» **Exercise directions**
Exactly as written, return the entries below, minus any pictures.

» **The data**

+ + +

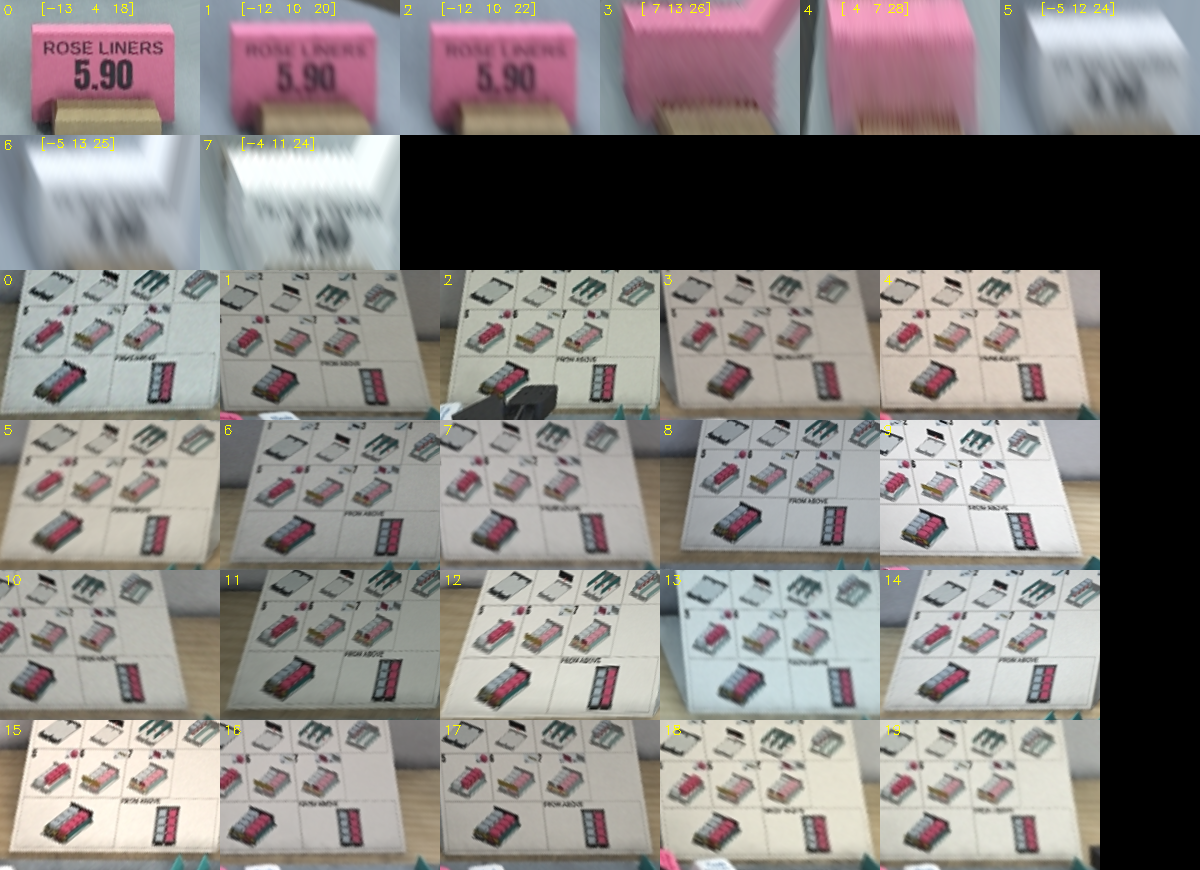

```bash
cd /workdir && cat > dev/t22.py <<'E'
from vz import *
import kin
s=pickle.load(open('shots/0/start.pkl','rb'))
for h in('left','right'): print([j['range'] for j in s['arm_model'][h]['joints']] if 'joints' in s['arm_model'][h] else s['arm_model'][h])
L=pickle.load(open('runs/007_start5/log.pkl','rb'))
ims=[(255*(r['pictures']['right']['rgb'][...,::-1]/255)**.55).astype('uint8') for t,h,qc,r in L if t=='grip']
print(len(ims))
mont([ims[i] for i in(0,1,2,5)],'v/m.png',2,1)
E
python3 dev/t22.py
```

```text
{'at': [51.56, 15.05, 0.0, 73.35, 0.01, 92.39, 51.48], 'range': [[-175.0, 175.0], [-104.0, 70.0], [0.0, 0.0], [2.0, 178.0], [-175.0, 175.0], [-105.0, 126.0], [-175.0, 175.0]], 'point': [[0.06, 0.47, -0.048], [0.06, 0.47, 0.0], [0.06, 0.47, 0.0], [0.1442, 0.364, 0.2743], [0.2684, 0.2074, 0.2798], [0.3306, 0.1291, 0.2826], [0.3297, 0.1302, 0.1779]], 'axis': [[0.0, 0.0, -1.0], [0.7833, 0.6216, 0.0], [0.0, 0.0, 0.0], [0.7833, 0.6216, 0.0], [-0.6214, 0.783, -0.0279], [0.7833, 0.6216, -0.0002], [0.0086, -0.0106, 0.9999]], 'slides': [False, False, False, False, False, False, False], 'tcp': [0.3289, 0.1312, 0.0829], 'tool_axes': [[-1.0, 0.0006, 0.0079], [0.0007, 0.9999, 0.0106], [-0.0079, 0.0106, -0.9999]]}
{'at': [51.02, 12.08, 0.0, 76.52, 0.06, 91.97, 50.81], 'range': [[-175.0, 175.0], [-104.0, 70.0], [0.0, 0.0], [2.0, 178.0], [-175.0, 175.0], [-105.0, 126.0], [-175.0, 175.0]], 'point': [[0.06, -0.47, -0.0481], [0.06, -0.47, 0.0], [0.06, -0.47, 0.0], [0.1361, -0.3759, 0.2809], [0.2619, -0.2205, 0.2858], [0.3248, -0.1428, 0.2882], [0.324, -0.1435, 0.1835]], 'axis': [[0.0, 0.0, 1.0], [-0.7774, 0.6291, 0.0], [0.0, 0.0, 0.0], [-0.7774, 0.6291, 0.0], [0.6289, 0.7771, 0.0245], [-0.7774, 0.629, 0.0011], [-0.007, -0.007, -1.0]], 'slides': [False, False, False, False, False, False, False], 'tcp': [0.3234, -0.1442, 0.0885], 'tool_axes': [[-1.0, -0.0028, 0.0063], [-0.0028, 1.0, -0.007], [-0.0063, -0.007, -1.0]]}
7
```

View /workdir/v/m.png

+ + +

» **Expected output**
```bash
cd /workdir && cat > dev/t22.py <<'E'
from vz import *
import kin
s=pickle.load(open('shots/0/start.pkl','rb'))
for h in('left','right'): print([j['range'] for j in s['arm_model'][h]['joints']] if 'joints' in s['arm_model'][h] else s['arm_model'][h])
L=pickle.load(open('runs/007_start5/log.pkl','rb'))
ims=[(255*(r['pictures']['right']['rgb'][...,::-1]/255)**.55).astype('uint8') for t,h,qc,r in L if t=='grip']
print(len(ims))
mont([ims[i] for i in(0,1,2,5)],'v/m.png',2,1)
E
python3 dev/t22.py
```

```text
{'at': [51.56, 15.05, 0.0, 73.35, 0.01, 92.39, 51.48], 'range': [[-175.0, 175.0], [-104.0, 70.0], [0.0, 0.0], [2.0, 178.0], [-175.0, 175.0], [-105.0, 126.0], [-175.0, 175.0]], 'point': [[0.06, 0.47, -0.048], [0.06, 0.47, 0.0], [0.06, 0.47, 0.0], [0.1442, 0.364, 0.2743], [0.2684, 0.2074, 0.2798], [0.3306, 0.1291, 0.2826], [0.3297, 0.1302, 0.1779]], 'axis': [[0.0, 0.0, -1.0], [0.7833, 0.6216, 0.0], [0.0, 0.0, 0.0], [0.7833, 0.6216, 0.0], [-0.6214, 0.783, -0.0279], [0.7833, 0.6216, -0.0002], [0.0086, -0.0106, 0.9999]], 'slides': [False, False, False, False, False, False, False], 'tcp': [0.3289, 0.1312, 0.0829], 'tool_axes': [[-1.0, 0.0006, 0.0079], [0.0007, 0.9999, 0.0106], [-0.0079, 0.0106, -0.9999]]}
{'at': [51.02, 12.08, 0.0, 76.52, 0.06, 91.97, 50.81], 'range': [[-175.0, 175.0], [-104.0, 70.0], [0.0, 0.0], [2.0, 178.0], [-175.0, 175.0], [-105.0, 126.0], [-175.0, 175.0]], 'point': [[0.06, -0.47, -0.0481], [0.06, -0.47, 0.0], [0.06, -0.47, 0.0], [0.1361, -0.3759, 0.2809], [0.2619, -0.2205, 0.2858], [0.3248, -0.1428, 0.2882], [0.324, -0.1435, 0.1835]], 'axis': [[0.0, 0.0, 1.0], [-0.7774, 0.6291, 0.0], [0.0, 0.0, 0.0], [-0.7774, 0.6291, 0.0], [0.6289, 0.7771, 0.0245], [-0.7774, 0.629, 0.0011], [-0.007, -0.007, -1.0]], 'slides': [False, False, False, False, False, False, False], 'tcp': [0.3234, -0.1442, 0.0885], 'tool_axes': [[-1.0, -0.0028, 0.0063], [-0.0028, 1.0, -0.007], [-0.0063, -0.007, -1.0]]}
7
```

View /workdir/v/m.png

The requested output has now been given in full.